Вскоре он, наконец, выбрался из давки и пошел по лестнице, на второй этаж. А потом, звук его шагов гулко раздался по коридору.
Жорик был преподавателем культурологии…
Нагрузка по лекциям и практическим у него была по полной, и обязанностей куча. А вот стаж ему преподавательский не шел: официально он числился «инженером»: как ни странно, инженером гуманитарной кафедры, культурологии и дизайна. Он недавно закончил вуз, и писал кандидатскую диссертацию. В свободное от основной нагрузки время, само собой разумеется. А зарплата была чрезвычайно маленькой; ниже прожиточного минимума.
Студентов своих Георгий был не намного старше; вначале над ним посмеивались и называли, чуть ли не в лицо, просто Жориком. В особенности, тяжело ему было поначалу входить к горнякам, крепким, высоким парням, косая сажень в плечах – все как на подбор… И как с ними совладать? Чтоб не нарваться на игнор, и не обострить отношения? Способов у новичка, в общем-то, всего два: первый – устроить студентам жесткий прессинг, тогда и зауважают, как миленькие… Но, не таков был наш Жорик: ненавидел крысятничать, ругаться, закладывать и доносить. Дисциплина – дисциплиной, но главное – человеческие отношения.
Он брал их умом. Читал такие лекции, что к нему начинали относиться по-особенному, и даже делиться с ним проблемами. Приветствовать, заметив на улице издали. Ребята оказались способными, и в прошлом году сдали ему зачет великолепно… Тяжело было в учении – а потом пошло, как по маслу. А теперь, и вовсе рады были его видеть, и с удовольствием всё конспектировали.
Впрочем, сейчас высунулся из них кто-то из аудитории, и тут же юркнул обратно:
– Жорик идет! – послышался вопль.
Ну, не без этого. Ничего, займемся сейчас эпохой Возрождения…

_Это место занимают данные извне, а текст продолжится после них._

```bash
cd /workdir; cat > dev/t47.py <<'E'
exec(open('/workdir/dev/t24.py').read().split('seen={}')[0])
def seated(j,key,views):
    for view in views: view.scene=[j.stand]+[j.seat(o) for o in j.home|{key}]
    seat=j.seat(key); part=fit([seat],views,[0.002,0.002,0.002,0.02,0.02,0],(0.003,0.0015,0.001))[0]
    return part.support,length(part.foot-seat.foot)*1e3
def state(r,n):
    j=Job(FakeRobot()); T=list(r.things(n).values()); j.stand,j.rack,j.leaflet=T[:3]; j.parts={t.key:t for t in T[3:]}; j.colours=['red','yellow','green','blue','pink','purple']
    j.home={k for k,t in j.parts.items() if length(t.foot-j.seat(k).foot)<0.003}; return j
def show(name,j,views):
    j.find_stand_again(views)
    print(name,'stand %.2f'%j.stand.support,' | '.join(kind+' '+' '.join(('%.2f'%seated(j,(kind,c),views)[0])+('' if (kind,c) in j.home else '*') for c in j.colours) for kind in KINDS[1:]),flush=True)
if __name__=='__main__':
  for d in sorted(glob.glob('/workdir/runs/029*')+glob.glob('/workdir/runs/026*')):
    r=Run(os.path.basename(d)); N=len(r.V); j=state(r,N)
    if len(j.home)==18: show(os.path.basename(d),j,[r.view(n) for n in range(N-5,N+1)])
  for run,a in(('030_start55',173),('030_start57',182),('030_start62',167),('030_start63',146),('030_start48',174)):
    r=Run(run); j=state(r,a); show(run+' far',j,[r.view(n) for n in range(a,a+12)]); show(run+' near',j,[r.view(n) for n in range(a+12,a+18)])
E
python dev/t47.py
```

Сегодня у него было целых пять пар лекций. Так в деканате нарисовали. Пят пар – это десять академических часов. «Вам бы такое расписаньице!» – мысленно, по сложившейся традиции, пожелал он своим, всегда менее обремененным преподавательской нагрузкой, коллегам, увидев сиё предписание первого сентября, на стенде. Его, как молодого да раннего, умудрились озадачить по полной.